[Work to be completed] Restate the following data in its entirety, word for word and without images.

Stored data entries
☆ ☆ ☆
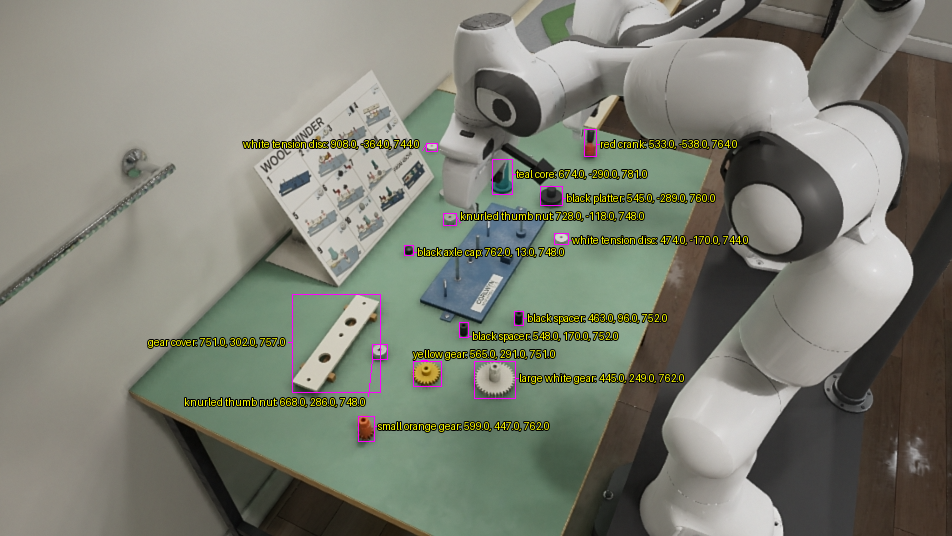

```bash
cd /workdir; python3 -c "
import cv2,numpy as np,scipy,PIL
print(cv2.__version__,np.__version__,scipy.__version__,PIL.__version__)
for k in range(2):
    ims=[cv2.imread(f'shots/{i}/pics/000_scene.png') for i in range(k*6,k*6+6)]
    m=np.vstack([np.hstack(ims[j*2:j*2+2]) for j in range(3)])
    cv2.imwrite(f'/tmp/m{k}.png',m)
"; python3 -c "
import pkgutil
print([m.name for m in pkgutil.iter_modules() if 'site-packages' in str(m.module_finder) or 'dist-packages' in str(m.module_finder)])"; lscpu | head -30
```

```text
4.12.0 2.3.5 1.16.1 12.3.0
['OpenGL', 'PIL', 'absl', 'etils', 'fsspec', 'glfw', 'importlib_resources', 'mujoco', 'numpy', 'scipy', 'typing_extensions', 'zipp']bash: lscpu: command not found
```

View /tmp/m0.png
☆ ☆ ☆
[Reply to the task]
```bash
cd /workdir; python3 -c "
import cv2,numpy as np,scipy,PIL
print(cv2.__version__,np.__version__,scipy.__version__,PIL.__version__)
for k in range(2):
    ims=[cv2.imread(f'shots/{i}/pics/000_scene.png') for i in range(k*6,k*6+6)]
    m=np.vstack([np.hstack(ims[j*2:j*2+2]) for j in range(3)])
    cv2.imwrite(f'/tmp/m{k}.png',m)
"; python3 -c "
import pkgutil
print([m.name for m in pkgutil.iter_modules() if 'site-packages' in str(m.module_finder) or 'dist-packages' in str(m.module_finder)])"; lscpu | head -30
```

```text
4.12.0 2.3.5 1.16.1 12.3.0
['OpenGL', 'PIL', 'absl', 'etils', 'fsspec', 'glfw', 'importlib_resources', 'mujoco', 'numpy', 'scipy', 'typing_extensions', 'zipp']bash: lscpu: command not found
```

View /tmp/m0.png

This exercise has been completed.